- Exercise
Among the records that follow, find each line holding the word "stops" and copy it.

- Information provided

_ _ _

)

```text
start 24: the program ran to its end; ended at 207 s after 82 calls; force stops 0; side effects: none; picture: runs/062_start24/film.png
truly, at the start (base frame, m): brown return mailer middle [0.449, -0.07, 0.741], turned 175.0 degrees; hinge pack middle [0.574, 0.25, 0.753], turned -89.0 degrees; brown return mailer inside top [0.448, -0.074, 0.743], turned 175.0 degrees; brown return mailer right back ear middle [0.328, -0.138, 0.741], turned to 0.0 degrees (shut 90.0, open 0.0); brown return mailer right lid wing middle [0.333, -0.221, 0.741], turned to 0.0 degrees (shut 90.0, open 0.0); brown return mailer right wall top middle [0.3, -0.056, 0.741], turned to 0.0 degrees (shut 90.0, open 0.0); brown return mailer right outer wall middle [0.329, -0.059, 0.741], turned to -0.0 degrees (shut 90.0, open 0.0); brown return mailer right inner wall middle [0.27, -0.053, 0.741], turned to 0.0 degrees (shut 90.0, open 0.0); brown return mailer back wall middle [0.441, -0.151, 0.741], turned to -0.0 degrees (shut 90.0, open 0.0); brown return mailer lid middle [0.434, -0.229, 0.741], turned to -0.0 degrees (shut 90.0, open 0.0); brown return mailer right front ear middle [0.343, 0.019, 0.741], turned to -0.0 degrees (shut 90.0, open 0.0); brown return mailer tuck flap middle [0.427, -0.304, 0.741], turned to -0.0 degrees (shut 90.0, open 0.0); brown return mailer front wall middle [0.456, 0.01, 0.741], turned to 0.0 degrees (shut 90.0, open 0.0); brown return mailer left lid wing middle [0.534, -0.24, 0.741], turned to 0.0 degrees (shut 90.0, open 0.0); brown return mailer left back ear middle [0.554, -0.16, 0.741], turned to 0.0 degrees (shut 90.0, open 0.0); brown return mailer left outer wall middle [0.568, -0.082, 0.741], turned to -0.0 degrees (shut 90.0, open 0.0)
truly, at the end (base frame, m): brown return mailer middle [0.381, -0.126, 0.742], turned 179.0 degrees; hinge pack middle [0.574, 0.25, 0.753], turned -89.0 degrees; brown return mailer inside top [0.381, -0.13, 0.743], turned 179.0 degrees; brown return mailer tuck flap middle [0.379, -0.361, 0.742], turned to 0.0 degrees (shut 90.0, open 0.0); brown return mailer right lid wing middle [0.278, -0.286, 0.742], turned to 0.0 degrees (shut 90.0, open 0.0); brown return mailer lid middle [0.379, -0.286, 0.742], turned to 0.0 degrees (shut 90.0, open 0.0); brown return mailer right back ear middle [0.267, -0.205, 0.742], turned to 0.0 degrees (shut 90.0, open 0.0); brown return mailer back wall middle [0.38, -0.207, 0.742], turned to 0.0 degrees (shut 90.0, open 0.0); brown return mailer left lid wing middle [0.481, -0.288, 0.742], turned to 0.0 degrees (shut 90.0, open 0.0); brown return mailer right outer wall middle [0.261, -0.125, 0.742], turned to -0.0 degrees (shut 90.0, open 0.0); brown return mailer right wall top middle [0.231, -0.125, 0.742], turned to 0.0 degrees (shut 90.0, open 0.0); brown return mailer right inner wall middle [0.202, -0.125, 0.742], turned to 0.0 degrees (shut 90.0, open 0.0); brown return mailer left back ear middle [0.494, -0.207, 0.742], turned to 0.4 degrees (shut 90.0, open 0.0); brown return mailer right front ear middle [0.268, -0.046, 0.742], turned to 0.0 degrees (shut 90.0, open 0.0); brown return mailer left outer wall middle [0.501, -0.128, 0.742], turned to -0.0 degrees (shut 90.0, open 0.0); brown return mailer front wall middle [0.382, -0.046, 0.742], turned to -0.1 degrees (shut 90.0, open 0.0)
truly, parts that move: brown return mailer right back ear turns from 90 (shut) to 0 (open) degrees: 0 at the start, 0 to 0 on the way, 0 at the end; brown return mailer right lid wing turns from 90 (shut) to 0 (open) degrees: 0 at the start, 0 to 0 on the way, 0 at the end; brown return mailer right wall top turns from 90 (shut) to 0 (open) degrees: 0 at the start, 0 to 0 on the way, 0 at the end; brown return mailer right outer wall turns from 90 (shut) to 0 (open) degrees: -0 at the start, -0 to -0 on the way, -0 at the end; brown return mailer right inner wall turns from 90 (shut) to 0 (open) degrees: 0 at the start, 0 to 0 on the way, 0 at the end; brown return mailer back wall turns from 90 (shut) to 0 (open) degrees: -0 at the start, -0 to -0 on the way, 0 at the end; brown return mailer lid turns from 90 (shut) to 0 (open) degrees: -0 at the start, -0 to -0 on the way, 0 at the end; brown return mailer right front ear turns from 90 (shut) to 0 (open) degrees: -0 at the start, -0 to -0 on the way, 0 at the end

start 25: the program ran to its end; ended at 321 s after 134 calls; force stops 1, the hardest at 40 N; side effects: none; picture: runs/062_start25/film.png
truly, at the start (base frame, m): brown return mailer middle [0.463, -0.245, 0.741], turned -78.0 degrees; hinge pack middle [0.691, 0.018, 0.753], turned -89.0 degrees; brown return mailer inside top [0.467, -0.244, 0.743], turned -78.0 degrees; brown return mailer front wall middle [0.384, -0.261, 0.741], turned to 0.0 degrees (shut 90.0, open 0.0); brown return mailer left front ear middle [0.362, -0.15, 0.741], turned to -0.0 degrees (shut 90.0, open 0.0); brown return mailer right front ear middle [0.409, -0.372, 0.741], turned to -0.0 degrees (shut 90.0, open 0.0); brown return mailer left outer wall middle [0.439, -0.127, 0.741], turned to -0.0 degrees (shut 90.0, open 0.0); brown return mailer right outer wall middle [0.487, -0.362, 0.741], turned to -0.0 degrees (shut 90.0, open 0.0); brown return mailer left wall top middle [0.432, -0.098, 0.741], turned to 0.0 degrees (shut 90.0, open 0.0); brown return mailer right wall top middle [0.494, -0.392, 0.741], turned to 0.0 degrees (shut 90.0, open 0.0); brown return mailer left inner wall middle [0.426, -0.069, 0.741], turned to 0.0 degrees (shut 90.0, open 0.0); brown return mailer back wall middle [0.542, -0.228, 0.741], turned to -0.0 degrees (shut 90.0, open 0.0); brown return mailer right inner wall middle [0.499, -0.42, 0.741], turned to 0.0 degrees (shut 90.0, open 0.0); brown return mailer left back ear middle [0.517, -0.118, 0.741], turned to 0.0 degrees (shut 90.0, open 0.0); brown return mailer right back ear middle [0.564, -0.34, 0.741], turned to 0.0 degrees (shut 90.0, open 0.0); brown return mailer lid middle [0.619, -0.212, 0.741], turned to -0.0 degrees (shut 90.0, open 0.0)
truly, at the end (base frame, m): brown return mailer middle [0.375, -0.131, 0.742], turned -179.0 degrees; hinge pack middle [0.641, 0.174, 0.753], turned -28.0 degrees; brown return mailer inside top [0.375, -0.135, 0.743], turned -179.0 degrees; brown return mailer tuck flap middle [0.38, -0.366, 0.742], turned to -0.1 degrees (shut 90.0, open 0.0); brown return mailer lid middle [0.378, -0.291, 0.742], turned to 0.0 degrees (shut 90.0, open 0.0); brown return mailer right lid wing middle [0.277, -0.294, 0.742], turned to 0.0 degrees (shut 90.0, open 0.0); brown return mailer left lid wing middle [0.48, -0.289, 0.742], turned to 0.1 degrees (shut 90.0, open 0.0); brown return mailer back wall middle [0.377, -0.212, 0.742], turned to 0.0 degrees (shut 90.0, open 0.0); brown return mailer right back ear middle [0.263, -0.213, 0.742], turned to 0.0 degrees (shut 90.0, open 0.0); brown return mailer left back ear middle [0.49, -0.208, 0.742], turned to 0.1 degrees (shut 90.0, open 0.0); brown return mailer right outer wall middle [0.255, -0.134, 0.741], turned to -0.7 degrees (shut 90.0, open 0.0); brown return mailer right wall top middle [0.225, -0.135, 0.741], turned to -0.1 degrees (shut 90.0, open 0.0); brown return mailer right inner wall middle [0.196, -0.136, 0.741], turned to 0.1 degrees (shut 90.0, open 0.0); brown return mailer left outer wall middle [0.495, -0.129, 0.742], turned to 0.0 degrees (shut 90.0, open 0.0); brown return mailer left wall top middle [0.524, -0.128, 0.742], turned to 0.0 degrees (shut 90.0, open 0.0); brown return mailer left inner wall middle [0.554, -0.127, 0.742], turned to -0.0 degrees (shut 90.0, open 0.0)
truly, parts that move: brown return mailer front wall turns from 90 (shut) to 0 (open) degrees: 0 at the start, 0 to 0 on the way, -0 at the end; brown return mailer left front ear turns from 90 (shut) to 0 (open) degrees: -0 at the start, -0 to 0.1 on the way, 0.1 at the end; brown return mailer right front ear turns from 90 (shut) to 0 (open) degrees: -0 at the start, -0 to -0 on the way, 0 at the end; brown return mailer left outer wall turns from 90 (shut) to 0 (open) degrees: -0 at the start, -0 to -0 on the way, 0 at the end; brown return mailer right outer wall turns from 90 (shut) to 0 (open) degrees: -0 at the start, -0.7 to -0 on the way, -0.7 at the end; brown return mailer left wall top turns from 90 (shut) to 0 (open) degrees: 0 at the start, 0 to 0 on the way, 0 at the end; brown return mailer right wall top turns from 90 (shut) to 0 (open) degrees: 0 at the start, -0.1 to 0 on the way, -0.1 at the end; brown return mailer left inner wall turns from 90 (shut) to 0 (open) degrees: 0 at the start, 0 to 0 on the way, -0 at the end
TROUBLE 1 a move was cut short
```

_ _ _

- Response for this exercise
start 24: the program ran to its end; ended at 207 s after 82 calls; force stops 0; side effects: none; picture: runs/062_start24/film.png
start 25: the program ran to its end; ended at 321 s after 134 calls; force stops 1, the hardest at 40 N; side effects: none; picture: runs/062_start25/film.png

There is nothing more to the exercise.